Most people don't know the name of this bar. They know it only by its location: south of Wolfie's, a couple of doors north of an adult bookstore, which is a couple of doors north of the Déjà Vu strip club. This is perhaps the seediest block left in South Beach. And the Champ, one of the Beach's last shabby outposts, boasts patrons who fit right in. Blue-collar Latins and gringos, occasional club kids, working girls, clueless tourists, gays, straights, strippers, transvestites, and who-knows-whats can all be spotted at the bar enjoying a belt. We're talkin' low rent, low morals, low dough, all of which raises more than a few eyebrows. You certainly won't see anything like this on Ocean Drive.

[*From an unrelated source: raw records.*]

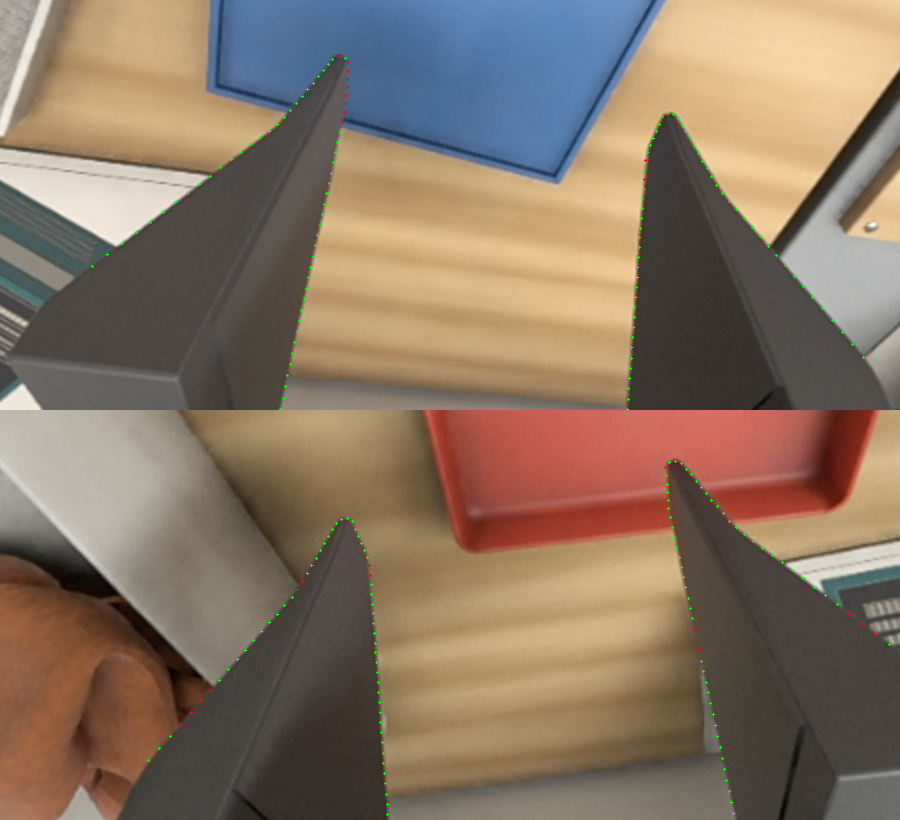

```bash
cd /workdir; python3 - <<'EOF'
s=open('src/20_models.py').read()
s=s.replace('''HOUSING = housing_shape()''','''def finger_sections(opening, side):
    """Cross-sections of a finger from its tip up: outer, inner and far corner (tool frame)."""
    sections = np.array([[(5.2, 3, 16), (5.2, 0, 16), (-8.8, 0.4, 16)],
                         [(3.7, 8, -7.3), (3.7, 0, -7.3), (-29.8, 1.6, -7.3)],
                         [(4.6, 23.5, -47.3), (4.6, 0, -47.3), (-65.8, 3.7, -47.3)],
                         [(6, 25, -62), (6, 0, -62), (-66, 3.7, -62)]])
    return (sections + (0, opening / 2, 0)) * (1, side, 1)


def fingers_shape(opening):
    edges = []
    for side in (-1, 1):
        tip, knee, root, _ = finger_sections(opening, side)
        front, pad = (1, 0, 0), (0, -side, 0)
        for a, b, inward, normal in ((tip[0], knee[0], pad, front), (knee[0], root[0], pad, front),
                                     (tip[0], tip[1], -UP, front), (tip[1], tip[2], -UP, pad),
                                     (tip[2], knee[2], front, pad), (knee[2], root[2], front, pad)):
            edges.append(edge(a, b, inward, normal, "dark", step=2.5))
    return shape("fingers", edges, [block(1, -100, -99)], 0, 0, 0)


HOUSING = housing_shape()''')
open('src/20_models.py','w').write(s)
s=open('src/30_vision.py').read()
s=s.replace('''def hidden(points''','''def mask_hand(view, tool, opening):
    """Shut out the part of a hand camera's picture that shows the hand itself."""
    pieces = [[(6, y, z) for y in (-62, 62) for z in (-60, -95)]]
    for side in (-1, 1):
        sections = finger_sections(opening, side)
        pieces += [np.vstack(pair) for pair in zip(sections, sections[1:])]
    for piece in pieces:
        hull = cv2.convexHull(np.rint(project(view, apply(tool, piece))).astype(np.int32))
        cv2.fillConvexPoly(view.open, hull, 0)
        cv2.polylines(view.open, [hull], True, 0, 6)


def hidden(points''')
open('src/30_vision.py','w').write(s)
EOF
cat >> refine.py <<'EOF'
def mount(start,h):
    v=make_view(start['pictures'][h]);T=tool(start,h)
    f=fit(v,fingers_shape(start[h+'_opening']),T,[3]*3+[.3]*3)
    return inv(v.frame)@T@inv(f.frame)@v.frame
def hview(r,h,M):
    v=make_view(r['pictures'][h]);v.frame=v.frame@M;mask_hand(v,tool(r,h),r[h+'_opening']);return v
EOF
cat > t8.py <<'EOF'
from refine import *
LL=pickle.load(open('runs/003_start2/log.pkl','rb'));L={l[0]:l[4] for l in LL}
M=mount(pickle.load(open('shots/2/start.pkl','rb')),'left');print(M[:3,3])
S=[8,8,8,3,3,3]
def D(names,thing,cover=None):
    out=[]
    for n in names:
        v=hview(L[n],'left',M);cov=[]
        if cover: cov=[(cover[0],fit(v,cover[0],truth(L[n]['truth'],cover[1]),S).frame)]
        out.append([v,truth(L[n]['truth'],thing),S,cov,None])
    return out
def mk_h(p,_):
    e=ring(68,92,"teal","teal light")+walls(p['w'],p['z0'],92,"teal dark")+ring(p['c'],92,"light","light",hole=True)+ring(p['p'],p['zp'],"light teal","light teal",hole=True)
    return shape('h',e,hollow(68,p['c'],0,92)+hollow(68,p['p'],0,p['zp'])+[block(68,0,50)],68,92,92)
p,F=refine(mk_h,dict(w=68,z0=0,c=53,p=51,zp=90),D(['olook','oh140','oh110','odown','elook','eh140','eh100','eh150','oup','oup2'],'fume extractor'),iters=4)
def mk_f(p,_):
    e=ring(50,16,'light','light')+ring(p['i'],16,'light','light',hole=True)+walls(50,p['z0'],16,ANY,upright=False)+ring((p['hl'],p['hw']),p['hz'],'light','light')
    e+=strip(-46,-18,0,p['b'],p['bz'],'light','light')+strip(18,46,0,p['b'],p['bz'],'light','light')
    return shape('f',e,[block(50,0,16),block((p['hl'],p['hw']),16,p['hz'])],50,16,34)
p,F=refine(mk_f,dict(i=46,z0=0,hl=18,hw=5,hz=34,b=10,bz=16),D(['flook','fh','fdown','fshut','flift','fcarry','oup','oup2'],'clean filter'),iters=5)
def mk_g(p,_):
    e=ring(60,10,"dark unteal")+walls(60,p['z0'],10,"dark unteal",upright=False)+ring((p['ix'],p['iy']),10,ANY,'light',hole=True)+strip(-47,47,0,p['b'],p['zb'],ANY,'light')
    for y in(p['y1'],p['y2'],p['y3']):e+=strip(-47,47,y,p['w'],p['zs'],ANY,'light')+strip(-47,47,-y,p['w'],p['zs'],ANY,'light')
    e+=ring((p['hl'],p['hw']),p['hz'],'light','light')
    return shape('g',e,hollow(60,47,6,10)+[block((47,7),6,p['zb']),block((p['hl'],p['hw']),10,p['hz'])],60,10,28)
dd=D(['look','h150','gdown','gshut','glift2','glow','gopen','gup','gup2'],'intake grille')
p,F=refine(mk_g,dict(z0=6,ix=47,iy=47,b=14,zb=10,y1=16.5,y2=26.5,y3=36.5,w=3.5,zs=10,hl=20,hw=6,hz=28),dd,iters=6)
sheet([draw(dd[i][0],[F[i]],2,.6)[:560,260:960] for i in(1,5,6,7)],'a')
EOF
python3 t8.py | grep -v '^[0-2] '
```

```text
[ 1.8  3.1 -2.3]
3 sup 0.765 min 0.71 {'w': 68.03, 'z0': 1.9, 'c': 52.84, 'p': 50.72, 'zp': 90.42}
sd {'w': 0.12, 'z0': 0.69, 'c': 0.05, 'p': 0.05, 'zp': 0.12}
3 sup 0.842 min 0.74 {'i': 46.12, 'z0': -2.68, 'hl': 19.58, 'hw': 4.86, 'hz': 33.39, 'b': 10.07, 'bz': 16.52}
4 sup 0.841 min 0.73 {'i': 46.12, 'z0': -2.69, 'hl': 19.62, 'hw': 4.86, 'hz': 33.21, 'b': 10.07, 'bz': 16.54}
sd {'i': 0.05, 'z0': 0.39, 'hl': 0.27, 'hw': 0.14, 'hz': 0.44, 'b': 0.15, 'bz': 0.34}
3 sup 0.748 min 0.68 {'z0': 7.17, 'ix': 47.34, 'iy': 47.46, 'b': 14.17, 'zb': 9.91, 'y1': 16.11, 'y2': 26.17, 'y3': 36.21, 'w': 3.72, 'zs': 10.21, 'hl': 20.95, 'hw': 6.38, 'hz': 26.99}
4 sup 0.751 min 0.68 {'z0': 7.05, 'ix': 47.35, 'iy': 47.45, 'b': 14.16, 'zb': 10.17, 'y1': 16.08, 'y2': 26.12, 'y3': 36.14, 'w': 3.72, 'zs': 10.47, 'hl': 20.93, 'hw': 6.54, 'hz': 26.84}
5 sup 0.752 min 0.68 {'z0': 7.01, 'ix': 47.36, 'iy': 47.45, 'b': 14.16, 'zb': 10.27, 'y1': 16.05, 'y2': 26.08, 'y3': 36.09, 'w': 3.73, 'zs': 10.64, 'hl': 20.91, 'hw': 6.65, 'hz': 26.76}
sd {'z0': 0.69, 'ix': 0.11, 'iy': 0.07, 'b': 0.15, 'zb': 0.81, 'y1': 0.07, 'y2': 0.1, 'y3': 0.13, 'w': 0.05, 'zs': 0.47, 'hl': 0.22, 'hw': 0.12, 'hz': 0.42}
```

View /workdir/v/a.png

Best Sports Bar Disguised As A Pretty Darn Good Italian Restaurant

Sport Café

It's late in the second period. The Heat is staving off the Knicks 48-46. Not far from the TV, a man and a woman sit cozily. The woman, holding a glass of wine in one hand and waving the other, tries to draw her man's gaze away from the game. She has things besides hoops on her mind. "Put more of that stuff on this thing," she commands, pointing first to a bottle of olive oil and then to a little plate. She has been dipping fresh bread on the plate, which until that last dunk held an elixir of extra-virgin olive oil infused with red pepper flakes. By the time her beau snaps out of it, the alert, gregarious waiter has replenished her little pool. She no longer minds her guy's inattentiveness, though. She is too engrossed in nibbling a delicious grilled calamari appetizer. But the real excitement erupts at halftime. The zupa di giorno (tonight it's carrot) has just arrived. Shortly thereafter, swoosh, a porcini mushroom risotto (one of the special entrées tonight, under ten dollars) lands softly before her. For boyfriend it's the ravioli di giorno (crab-lobster in pink sauce, also under ten dollars). And they still have half a bottle of decent wine left! Over at another table, a Heat fan whoops. The game hasn't resumed: His spaghetti and meatballs have arrived. Bravo!
Best Neighborhood Bar/North

Delaney Street Restaurant & Lounge

Start by scoping out the looong L-shape wood bar planted in the middle of the room. Next sidle up to one of the cushiony metal stools upholstered in green velour. Now lean up against the bar and accommodate the shoes on the foot rests below. Once in perfect drinking position, order the liver killer. Northwest Miami-Dade suburbanites have visited this watering hole, located in a strip shopping center, for more than twenty years. Most patrons call bartender Bill by name. Resident band Powerhouse plays rock and pop favorites, which also dominate the jukebox. The requisite dart board hangs on the wall near the hall of fame, which features photos of famous guests. Remember Don Shula? The low lights, tinted windows, and dark wood paneling on the wall set the laid-back atmosphere. Show up any time except Sunday. The body deserves at least one day of rest.
Best Club Without Walls

Nikki Beach Club

Every so often the grind of city life pauses long enough to reveal why it's worth grinding on in our particular city. Nikki is just such an epiphany. It's a club/lounge/restaurant that exists solely under palm trees and on top of sand. Nestled in the dunes between the ocean and the rear of Penrod's, Nikki is the brainchild of long-time Beach nightlife promoter Tommy Pooch and Bash impresario Eric Omores. "We were looking to get out of the nightclub business and get into the daytime business," Pooch reveals. "Although now it's a nighttime business as well." The two promoters hired French designer Stephane Dupoux to create the scene. Dupoux didn't disappoint. He sculpted sand into berms and planted palm trees in them. Then he strung up hammocks between the trees. He continued that theme with the rest of the décor, laying down bamboo mats, erecting tepees, and strewing about carved wood chairs and tables from Asia. The place hums with excitement Sundays, as beachgoers, many of them Europeans, loll about in gently swaying hammocks, staving off thoughts of the Monday to come with a cold Corona.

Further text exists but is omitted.